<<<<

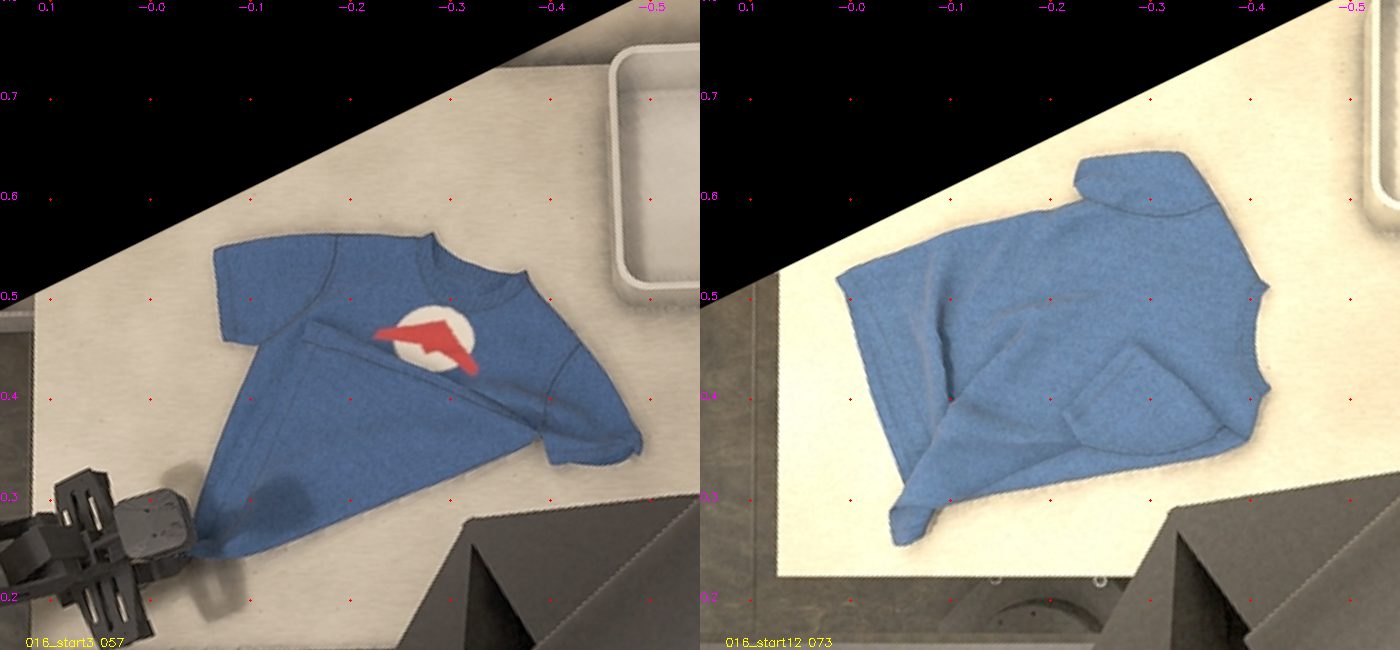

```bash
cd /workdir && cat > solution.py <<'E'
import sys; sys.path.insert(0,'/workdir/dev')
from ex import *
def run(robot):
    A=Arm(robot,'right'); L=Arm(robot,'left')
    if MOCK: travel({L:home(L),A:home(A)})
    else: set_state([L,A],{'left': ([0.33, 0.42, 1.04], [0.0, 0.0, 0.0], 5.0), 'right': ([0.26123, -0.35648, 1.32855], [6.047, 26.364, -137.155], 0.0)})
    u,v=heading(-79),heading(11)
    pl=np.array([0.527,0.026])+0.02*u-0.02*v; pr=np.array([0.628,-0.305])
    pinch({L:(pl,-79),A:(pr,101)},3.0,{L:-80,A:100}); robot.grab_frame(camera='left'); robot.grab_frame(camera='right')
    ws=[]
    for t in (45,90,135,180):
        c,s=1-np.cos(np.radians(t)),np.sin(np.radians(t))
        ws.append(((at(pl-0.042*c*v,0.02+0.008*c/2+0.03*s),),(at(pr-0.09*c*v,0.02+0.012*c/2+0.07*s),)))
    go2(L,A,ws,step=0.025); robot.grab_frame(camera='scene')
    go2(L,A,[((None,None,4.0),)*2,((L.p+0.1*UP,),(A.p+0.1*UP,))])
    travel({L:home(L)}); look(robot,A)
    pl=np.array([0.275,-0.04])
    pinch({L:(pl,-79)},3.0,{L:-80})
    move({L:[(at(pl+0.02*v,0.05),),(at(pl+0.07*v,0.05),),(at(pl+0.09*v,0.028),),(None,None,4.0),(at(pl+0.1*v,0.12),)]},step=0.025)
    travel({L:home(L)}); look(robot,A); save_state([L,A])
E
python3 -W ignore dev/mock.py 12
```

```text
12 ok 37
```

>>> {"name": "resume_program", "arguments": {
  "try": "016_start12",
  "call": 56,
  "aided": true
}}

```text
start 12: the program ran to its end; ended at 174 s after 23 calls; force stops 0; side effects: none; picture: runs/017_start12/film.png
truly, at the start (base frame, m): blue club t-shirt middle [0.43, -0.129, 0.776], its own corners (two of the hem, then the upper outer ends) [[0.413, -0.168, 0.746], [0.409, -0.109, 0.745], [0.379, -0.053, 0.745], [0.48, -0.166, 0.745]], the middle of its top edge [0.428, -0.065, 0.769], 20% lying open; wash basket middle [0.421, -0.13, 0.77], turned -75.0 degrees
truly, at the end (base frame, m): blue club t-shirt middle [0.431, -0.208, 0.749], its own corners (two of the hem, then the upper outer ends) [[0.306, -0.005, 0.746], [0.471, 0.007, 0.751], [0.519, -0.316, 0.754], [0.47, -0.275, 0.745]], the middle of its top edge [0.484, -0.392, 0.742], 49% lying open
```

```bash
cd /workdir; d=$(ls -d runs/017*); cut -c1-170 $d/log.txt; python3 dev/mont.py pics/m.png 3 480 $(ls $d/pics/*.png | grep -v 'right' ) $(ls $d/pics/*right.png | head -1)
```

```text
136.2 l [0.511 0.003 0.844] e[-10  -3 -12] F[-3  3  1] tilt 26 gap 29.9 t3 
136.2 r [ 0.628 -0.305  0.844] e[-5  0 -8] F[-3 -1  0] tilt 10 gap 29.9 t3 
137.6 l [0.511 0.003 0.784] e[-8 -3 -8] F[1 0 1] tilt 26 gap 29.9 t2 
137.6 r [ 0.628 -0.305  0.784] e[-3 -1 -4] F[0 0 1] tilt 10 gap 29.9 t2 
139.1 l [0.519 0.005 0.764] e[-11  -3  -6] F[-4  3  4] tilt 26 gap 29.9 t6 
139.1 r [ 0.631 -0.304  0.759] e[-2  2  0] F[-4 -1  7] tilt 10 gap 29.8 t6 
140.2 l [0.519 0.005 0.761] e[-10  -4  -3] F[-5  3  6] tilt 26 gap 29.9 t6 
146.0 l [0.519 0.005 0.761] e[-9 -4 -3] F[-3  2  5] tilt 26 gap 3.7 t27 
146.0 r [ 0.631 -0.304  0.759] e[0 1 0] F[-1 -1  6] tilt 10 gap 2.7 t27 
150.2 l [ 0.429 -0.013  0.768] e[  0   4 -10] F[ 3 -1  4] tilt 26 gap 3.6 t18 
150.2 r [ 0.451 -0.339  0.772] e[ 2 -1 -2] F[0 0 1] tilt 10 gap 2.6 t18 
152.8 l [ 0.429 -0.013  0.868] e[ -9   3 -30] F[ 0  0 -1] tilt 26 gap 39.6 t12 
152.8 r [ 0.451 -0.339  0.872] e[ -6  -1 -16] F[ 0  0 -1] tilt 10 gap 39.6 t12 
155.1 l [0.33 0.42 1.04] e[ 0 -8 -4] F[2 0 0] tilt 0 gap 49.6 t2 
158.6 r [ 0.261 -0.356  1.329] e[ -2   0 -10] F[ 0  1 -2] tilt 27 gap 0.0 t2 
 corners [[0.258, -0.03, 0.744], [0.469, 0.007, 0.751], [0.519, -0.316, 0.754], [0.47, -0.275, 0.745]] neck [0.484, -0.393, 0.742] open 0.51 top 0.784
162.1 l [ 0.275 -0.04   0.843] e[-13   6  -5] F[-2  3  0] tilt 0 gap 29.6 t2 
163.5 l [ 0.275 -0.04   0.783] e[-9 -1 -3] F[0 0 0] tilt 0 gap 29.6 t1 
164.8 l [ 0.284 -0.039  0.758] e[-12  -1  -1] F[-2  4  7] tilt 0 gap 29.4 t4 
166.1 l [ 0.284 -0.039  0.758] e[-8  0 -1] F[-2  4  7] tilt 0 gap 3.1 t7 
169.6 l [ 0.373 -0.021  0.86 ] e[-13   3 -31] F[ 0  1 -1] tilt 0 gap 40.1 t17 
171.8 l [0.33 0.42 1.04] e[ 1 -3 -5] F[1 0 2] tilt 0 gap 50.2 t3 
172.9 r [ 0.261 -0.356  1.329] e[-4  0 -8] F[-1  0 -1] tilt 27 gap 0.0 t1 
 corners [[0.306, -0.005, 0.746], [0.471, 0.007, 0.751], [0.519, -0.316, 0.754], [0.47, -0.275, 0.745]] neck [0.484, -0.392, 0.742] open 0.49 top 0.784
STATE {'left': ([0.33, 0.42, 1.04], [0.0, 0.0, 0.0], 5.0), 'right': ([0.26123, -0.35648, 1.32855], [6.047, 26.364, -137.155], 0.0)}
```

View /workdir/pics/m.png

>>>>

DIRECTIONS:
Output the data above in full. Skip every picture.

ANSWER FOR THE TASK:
```bash
cd /workdir && cat > solution.py <<'E'
import sys; sys.path.insert(0,'/workdir/dev')
from ex import *
def run(robot):
    A=Arm(robot,'right'); L=Arm(robot,'left')
    if MOCK: travel({L:home(L),A:home(A)})
    else: set_state([L,A],{'left': ([0.33, 0.42, 1.04], [0.0, 0.0, 0.0], 5.0), 'right': ([0.26123, -0.35648, 1.32855], [6.047, 26.364, -137.155], 0.0)})
    u,v=heading(-79),heading(11)
    pl=np.array([0.527,0.026])+0.02*u-0.02*v; pr=np.array([0.628,-0.305])
    pinch({L:(pl,-79),A:(pr,101)},3.0,{L:-80,A:100}); robot.grab_frame(camera='left'); robot.grab_frame(camera='right')
    ws=[]
    for t in (45,90,135,180):
        c,s=1-np.cos(np.radians(t)),np.sin(np.radians(t))
        ws.append(((at(pl-0.042*c*v,0.02+0.008*c/2+0.03*s),),(at(pr-0.09*c*v,0.02+0.012*c/2+0.07*s),)))
    go2(L,A,ws,step=0.025); robot.grab_frame(camera='scene')
    go2(L,A,[((None,None,4.0),)*2,((L.p+0.1*UP,),(A.p+0.1*UP,))])
    travel({L:home(L)}); look(robot,A)
    pl=np.array([0.275,-0.04])
    pinch({L:(pl,-79)},3.0,{L:-80})
    move({L:[(at(pl+0.02*v,0.05),),(at(pl+0.07*v,0.05),),(at(pl+0.09*v,0.028),),(None,None,4.0),(at(pl+0.1*v,0.12),)]},step=0.025)
    travel({L:home(L)}); look(robot,A); save_state([L,A])
E
python3 -W ignore dev/mock.py 12
```

```text
12 ok 37
```

>>> {"name": "resume_program", "arguments": {
  "try": "016_start12",
  "call": 56,
  "aided": true
}}

```text
start 12: the program ran to its end; ended at 174 s after 23 calls; force stops 0; side effects: none; picture: runs/017_start12/film.png
truly, at the start (base frame, m): blue club t-shirt middle [0.43, -0.129, 0.776], its own corners (two of the hem, then the upper outer ends) [[0.413, -0.168, 0.746], [0.409, -0.109, 0.745], [0.379, -0.053, 0.745], [0.48, -0.166, 0.745]], the middle of its top edge [0.428, -0.065, 0.769], 20% lying open; wash basket middle [0.421, -0.13, 0.77], turned -75.0 degrees
truly, at the end (base frame, m): blue club t-shirt middle [0.431, -0.208, 0.749], its own corners (two of the hem, then the upper outer ends) [[0.306, -0.005, 0.746], [0.471, 0.007, 0.751], [0.519, -0.316, 0.754], [0.47, -0.275, 0.745]], the middle of its top edge [0.484, -0.392, 0.742], 49% lying open
```

```bash
cd /workdir; d=$(ls -d runs/017*); cut -c1-170 $d/log.txt; python3 dev/mont.py pics/m.png 3 480 $(ls $d/pics/*.png | grep -v 'right' ) $(ls $d/pics/*right.png | head -1)
```

```text
136.2 l [0.511 0.003 0.844] e[-10  -3 -12] F[-3  3  1] tilt 26 gap 29.9 t3 
136.2 r [ 0.628 -0.305  0.844] e[-5  0 -8] F[-3 -1  0] tilt 10 gap 29.9 t3 
137.6 l [0.511 0.003 0.784] e[-8 -3 -8] F[1 0 1] tilt 26 gap 29.9 t2 
137.6 r [ 0.628 -0.305  0.784] e[-3 -1 -4] F[0 0 1] tilt 10 gap 29.9 t2 
139.1 l [0.519 0.005 0.764] e[-11  -3  -6] F[-4  3  4] tilt 26 gap 29.9 t6 
139.1 r [ 0.631 -0.304  0.759] e[-2  2  0] F[-4 -1  7] tilt 10 gap 29.8 t6 
140.2 l [0.519 0.005 0.761] e[-10  -4  -3] F[-5  3  6] tilt 26 gap 29.9 t6 
146.0 l [0.519 0.005 0.761] e[-9 -4 -3] F[-3  2  5] tilt 26 gap 3.7 t27 
146.0 r [ 0.631 -0.304  0.759] e[0 1 0] F[-1 -1  6] tilt 10 gap 2.7 t27 
150.2 l [ 0.429 -0.013  0.768] e[  0   4 -10] F[ 3 -1  4] tilt 26 gap 3.6 t18 
150.2 r [ 0.451 -0.339  0.772] e[ 2 -1 -2] F[0 0 1] tilt 10 gap 2.6 t18 
152.8 l [ 0.429 -0.013  0.868] e[ -9   3 -30] F[ 0  0 -1] tilt 26 gap 39.6 t12 
152.8 r [ 0.451 -0.339  0.872] e[ -6  -1 -16] F[ 0  0 -1] tilt 10 gap 39.6 t12 
155.1 l [0.33 0.42 1.04] e[ 0 -8 -4] F[2 0 0] tilt 0 gap 49.6 t2 
158.6 r [ 0.261 -0.356  1.329] e[ -2   0 -10] F[ 0  1 -2] tilt 27 gap 0.0 t2 
 corners [[0.258, -0.03, 0.744], [0.469, 0.007, 0.751], [0.519, -0.316, 0.754], [0.47, -0.275, 0.745]] neck [0.484, -0.393, 0.742] open 0.51 top 0.784
162.1 l [ 0.275 -0.04   0.843] e[-13   6  -5] F[-2  3  0] tilt 0 gap 29.6 t2 
163.5 l [ 0.275 -0.04   0.783] e[-9 -1 -3] F[0 0 0] tilt 0 gap 29.6 t1 
164.8 l [ 0.284 -0.039  0.758] e[-12  -1  -1] F[-2  4  7] tilt 0 gap 29.4 t4 
166.1 l [ 0.284 -0.039  0.758] e[-8  0 -1] F[-2  4  7] tilt 0 gap 3.1 t7 
169.6 l [ 0.373 -0.021  0.86 ] e[-13   3 -31] F[ 0  1 -1] tilt 0 gap 40.1 t17 
171.8 l [0.33 0.42 1.04] e[ 1 -3 -5] F[1 0 2] tilt 0 gap 50.2 t3 
172.9 r [ 0.261 -0.356  1.329] e[-4  0 -8] F[-1  0 -1] tilt 27 gap 0.0 t1 
 corners [[0.306, -0.005, 0.746], [0.471, 0.007, 0.751], [0.519, -0.316, 0.754], [0.47, -0.275, 0.745]] neck [0.484, -0.392, 0.742] open 0.49 top 0.784
STATE {'left': ([0.33, 0.42, 1.04], [0.0, 0.0, 0.0], 5.0), 'right': ([0.26123, -0.35648, 1.32855], [6.047, 26.364, -137.155], 0.0)}
```

View /workdir/pics/m.png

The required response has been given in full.